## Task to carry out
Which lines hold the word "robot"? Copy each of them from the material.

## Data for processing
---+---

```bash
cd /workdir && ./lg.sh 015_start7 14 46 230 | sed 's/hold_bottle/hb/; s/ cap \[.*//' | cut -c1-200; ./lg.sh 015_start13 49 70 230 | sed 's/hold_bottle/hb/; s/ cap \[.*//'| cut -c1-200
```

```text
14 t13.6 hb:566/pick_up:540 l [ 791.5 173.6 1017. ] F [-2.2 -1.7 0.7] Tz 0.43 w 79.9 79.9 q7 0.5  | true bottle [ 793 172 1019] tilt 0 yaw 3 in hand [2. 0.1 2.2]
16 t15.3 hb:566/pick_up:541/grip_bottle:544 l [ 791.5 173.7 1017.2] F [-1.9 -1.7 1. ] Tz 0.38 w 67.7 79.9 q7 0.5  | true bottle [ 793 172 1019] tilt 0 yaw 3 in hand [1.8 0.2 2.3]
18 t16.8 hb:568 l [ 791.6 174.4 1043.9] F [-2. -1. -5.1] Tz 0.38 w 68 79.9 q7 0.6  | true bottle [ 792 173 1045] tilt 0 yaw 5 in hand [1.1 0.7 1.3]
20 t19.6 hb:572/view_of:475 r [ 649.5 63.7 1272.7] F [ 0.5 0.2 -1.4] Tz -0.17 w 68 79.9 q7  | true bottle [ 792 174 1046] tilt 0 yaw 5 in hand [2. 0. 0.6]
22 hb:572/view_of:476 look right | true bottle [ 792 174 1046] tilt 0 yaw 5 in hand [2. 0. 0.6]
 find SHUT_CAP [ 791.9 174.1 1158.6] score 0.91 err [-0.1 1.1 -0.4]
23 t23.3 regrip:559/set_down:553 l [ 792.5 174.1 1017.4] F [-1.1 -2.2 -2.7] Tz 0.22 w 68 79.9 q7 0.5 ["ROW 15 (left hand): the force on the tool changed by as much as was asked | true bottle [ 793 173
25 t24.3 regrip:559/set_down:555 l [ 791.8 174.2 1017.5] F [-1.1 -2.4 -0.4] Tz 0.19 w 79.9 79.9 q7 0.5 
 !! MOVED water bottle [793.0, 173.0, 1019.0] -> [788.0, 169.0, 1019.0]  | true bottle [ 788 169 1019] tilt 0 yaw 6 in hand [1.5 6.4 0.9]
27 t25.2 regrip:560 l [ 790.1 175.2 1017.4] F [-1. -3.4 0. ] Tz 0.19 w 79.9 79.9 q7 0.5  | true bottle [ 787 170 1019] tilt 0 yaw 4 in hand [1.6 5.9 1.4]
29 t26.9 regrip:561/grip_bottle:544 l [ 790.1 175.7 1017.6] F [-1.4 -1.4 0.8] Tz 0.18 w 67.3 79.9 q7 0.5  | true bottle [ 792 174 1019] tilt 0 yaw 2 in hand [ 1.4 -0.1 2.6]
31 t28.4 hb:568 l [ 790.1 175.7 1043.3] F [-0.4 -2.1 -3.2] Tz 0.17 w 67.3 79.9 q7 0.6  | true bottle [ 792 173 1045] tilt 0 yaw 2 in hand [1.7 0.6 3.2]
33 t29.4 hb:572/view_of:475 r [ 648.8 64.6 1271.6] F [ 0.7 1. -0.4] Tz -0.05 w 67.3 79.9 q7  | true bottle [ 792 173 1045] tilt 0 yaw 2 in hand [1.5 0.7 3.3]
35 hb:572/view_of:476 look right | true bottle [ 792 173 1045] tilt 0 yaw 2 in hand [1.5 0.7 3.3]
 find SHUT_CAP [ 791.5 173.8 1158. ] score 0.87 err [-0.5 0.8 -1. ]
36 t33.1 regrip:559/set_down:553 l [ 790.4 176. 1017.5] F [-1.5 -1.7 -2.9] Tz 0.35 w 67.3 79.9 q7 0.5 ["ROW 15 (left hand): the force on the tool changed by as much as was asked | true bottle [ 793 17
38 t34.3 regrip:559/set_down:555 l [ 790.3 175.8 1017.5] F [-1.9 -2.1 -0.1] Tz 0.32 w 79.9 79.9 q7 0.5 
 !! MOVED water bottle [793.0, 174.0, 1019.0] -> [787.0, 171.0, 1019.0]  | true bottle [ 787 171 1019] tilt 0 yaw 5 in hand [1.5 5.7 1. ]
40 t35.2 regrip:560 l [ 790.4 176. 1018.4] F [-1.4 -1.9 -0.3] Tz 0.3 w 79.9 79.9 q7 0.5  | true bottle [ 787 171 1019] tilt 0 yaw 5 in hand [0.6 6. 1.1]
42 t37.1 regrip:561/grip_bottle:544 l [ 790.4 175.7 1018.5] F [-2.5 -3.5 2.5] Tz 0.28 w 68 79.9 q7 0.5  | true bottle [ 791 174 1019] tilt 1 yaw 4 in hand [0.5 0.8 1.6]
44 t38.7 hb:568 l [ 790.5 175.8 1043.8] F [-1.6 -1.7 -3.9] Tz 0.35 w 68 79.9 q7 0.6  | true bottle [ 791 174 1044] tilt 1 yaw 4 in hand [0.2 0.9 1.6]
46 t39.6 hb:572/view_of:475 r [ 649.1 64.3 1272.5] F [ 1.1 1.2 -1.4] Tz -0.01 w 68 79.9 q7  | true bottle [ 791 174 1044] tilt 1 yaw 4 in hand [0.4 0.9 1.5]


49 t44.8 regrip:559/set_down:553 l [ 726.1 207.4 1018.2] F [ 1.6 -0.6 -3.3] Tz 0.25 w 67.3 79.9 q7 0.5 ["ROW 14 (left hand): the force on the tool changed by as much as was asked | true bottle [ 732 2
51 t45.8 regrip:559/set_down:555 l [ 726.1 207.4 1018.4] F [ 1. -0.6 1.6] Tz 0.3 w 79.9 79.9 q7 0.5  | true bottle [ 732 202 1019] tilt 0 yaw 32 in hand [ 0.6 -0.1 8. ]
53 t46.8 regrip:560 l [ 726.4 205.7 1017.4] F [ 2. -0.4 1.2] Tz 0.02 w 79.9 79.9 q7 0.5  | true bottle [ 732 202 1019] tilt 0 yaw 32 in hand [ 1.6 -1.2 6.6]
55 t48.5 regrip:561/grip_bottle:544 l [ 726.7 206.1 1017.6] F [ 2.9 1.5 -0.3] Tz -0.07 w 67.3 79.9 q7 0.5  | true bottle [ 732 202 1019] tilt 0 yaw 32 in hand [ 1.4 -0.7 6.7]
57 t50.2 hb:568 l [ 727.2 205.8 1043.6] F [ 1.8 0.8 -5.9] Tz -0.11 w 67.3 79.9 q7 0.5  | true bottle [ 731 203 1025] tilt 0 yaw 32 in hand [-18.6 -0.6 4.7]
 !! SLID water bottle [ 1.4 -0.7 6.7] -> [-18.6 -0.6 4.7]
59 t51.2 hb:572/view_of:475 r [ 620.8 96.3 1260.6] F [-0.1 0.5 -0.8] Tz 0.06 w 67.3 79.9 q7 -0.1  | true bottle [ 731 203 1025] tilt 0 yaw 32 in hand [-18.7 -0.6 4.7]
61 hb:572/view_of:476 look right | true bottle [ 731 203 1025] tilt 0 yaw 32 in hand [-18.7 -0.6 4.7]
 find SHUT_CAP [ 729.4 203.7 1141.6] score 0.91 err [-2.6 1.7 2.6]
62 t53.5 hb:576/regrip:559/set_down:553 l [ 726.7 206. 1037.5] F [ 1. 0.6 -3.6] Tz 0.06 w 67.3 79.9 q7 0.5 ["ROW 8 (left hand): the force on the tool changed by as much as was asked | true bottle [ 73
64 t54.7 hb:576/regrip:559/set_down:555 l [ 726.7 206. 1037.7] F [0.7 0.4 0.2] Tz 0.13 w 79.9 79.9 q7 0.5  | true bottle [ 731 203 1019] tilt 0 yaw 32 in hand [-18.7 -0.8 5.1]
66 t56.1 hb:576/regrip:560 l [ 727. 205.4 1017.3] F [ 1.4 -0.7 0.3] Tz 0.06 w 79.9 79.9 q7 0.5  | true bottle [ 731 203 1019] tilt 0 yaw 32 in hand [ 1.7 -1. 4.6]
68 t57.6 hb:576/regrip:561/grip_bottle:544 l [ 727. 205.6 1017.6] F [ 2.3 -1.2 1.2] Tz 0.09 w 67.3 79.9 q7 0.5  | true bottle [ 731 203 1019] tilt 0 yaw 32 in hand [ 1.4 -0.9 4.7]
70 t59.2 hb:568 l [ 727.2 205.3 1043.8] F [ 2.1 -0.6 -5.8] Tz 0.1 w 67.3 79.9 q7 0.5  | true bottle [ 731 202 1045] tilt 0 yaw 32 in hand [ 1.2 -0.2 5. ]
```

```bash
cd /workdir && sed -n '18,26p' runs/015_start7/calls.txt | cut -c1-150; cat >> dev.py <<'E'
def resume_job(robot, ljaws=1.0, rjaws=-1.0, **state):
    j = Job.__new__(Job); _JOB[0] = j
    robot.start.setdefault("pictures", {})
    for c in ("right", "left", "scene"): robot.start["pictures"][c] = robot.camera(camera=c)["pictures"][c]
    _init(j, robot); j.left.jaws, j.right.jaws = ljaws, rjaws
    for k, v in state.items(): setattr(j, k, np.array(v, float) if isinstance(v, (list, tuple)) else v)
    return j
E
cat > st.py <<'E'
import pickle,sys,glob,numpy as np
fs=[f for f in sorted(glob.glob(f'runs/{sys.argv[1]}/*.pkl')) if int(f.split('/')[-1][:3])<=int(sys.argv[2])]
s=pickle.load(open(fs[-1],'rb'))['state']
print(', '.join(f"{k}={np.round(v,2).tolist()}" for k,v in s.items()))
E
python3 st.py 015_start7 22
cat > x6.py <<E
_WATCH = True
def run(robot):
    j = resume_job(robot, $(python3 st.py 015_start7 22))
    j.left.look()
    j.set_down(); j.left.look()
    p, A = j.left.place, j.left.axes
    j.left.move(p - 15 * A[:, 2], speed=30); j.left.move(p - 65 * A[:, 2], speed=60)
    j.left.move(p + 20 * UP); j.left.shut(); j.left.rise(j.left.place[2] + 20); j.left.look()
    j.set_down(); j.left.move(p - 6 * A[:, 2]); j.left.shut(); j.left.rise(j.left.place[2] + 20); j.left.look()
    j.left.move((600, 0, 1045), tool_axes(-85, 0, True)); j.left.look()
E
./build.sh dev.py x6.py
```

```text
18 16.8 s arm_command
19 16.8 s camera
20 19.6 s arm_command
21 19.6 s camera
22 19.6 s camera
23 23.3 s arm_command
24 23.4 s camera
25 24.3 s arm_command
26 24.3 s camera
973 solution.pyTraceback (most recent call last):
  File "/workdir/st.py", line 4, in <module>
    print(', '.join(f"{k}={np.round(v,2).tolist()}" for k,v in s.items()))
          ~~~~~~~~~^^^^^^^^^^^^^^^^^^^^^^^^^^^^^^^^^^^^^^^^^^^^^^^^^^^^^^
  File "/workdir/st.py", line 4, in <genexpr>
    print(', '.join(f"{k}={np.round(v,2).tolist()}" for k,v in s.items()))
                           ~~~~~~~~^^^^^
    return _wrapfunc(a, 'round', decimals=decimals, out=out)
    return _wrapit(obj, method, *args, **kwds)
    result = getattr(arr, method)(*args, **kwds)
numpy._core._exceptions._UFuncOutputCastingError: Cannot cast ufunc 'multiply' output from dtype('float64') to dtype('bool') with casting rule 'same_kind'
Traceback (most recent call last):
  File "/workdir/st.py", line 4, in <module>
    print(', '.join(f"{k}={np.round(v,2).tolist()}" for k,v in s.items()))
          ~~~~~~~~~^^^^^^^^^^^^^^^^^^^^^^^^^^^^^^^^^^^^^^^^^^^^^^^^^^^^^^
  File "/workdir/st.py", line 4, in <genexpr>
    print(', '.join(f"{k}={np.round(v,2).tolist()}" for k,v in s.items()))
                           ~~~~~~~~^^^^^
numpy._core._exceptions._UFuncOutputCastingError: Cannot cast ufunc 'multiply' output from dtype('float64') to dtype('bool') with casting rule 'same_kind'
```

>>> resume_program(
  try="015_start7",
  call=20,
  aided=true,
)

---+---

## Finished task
def resume_job(robot, ljaws=1.0, rjaws=-1.0, **state):
    robot.start.setdefault("pictures", {})
    for c in ("right", "left", "scene"): robot.start["pictures"][c] = robot.camera(camera=c)["pictures"][c]
    _init(j, robot); j.left.jaws, j.right.jaws = ljaws, rjaws
def run(robot):
    j = resume_job(robot, $(python3 st.py 015_start7 22))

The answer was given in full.